How do I grind coffee, spoon heaping scoops into the basket, fill the reservoir with crystal clear water, press the red button green?
While the babies cry.
Brene Brown said her pediatrician husband knows every kind of baby cry. He recognizes these cries as terror and trauma. She implores. I cry.
How can I clear breakfast plates, dress for work, answer calls?
While the babies cry.
How do we sleep when tears flow and helpless anguish rings from every grandmother I know?
While the babies cry.
Today an aching heart and pounding head is my morning routine.
My family’s babies are healthy and happy and held tight in their mothers’ heartsick empathy.
The baby girl is already six months old and today is the day she could crawl.
The three year old big sister hides in a sofa tent with her favorite book, teetering in the precipice of reading.
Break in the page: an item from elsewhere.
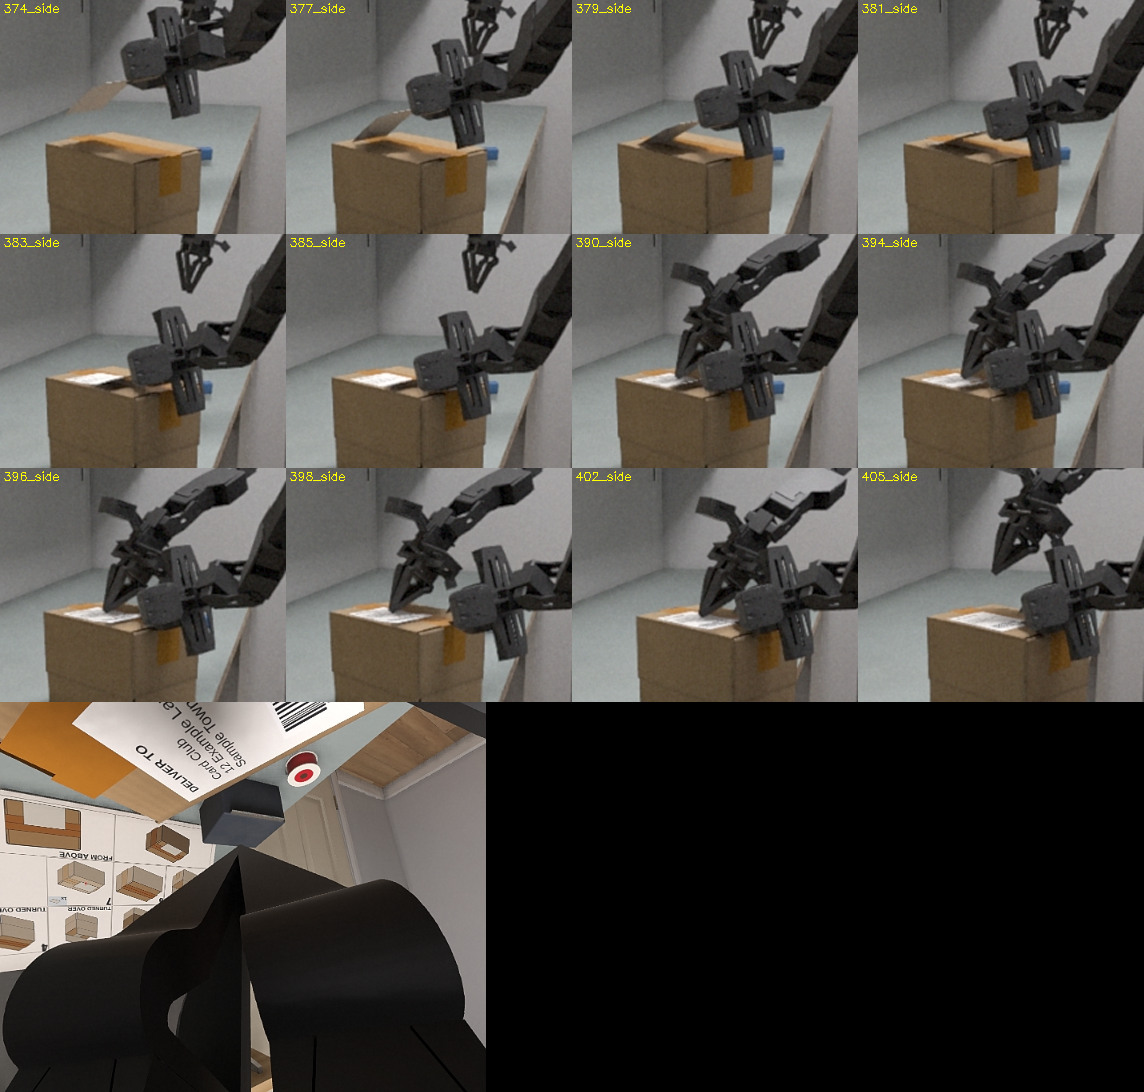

Our constant motion 6 year old charges through life with vigor, determination and astounding beauty.
The three year old spider man knows the civilian name for every superhero. He sleeps each night in his spider man pjs.
This four year old floats in goggles and water wings in the new summer sun.
Our eight year old loves necklaces and shiny jewel boxes.
My family’s babies are safe in loving homes with parents who watch them sleep and cry for the infants in baby jails.
We all sob for the wailing infants in baby jails. How can we even say those words? Baby jails.
So we’ll call and march and write and rail against the hate and tyranny.
Beautiful brown babies are our babies too.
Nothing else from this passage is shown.